La giusta dimenticanza in che caddero in breve tra noi i Romanzi del Chiari, stati pure per parecchi anni letti furiosamente da ogni classe di persone; e la voga che intanto aveano presa i Romanzi francesi e inglesi, facevano spesso domandare perchè mai tanto stentassero gl'ingegni italiani a muovere verso questo genere di letteratura. Nel secolo XVII se n'erano scritti d'eroici con tutta la esagerazione propria di quel tempo; e basta ricordare il famoso Caloandro fedele e la Rosalinda. Nel secolo antecedente se n'erano scritti anche di più in versi, dai pedanti decorati dal nobil titolo di poemi. Di questa, o di quella maniera non ne voleasi più: il buon senso d'accordo col buon gusto le riprovava entrambe. La crescente civiltà chiedeva adunque un genere più conveniente al bisogno della nazione e del tempo; più vicini ai loro lettori nel carattere e nelle opere i personaggi, onde la istruzione unita al diletto fosse più estesamente applicabile, e più moderata la sorpresa onde più agevolmente creare la persuasione. Non è a dire, se due o tre Romanzi di carattere certamente nuovo, nè senza merito, in mezzo alla pubblica aspettazione comparsi, avessero potuto aprire la via ad una nobile emulazione. Ma forse all'improvviso dalle montagne dell'antica Caledonia un ardito ingegno, che pieno de' patrii casi con una immaginazione inesauribile, ed una eloquenza uguale alla immaginazione, sforzò imperiosamente la colta Europa ad arrestarsi innanzi alla violenta rappresentazione, che in mille diverse maniere egli le affacciò di paesi, d'uomini, di fatti, barbari tutti quanto barbara era per lo più la età in cui figuravano. Tramezzò poi l'orrore de' suoi quadri con qualche contrapposto atto a temperare momentaneamente il ribrezzo: e giustificò l'attentato di sì penosi concetti coll'autorità della storia. La novità di un tale complesso di cose ha sedotta la moltitudine in ogni paese. Ma gli rimane il peso di un miracolo più difficile: quello di tener fermi nell'affetto eccitato gli Europei meridionali. Le forti sensazioni possono per un istante essere grate; ma prolungate stancano; e la natura si vendica dell'abuso.
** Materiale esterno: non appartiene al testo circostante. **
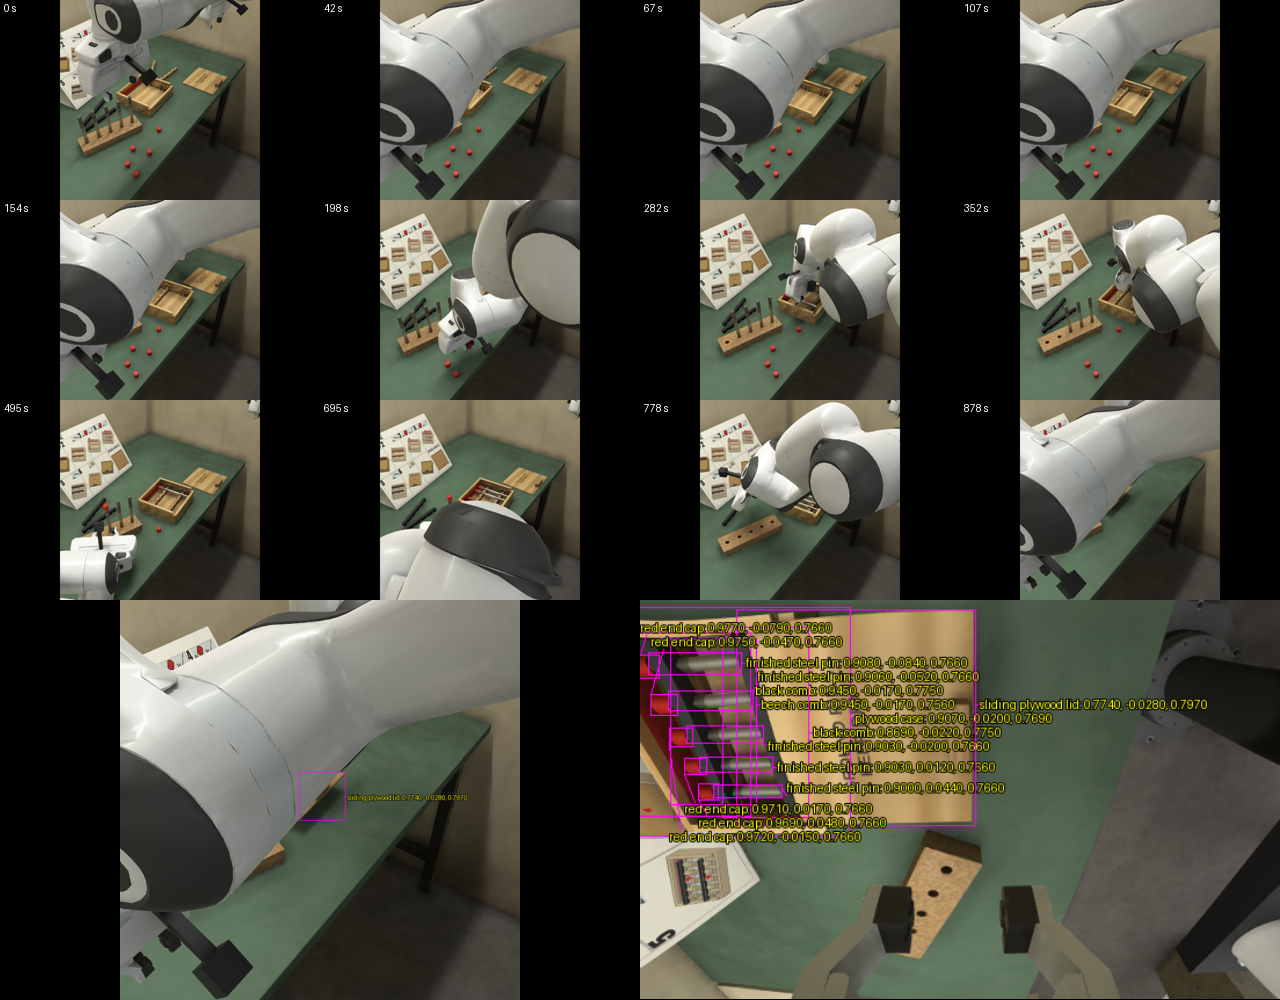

Checchè sia per essere della fortuna di questo genere, pare che il Genio italiano siasi sdegnato dell'altera baldanza del Romanziere caledone; e che preso dal sentimento delle proprie forze siasi rammentato come la natura e gli animali del suo paese offrono e luoghi, e uomini, e fatti potenti a fermar l'attenzione quanto mai vogliasi, a smovere ogni sorta di affetti, ed a mostrare a chi vive oggi i beneficii della presente età, e i sicuri mezzi di procedere nelle civili virtù: questo essendo il solo e vero oggetto di tale sorta di componimenti. Nel che dichiarare, come dai primi tentativi apparisce, viensi proponendo di presentare in uno specchio fedele e lucentissimo gli errori, i vizii, le virtù, sia di que' tempi ne' quali, prima di ogni altra tra le contrade d'Europa, mille volte distrutta e mille volte ricreatasi, la nostra bella Italia potè darsi costumi, leggi, Stato, e scienze ed arti d'ogni maniera; sia de' tempi susseguenti, ne' quali ha saputo contra ogn'infortunio salvare la propria dignità.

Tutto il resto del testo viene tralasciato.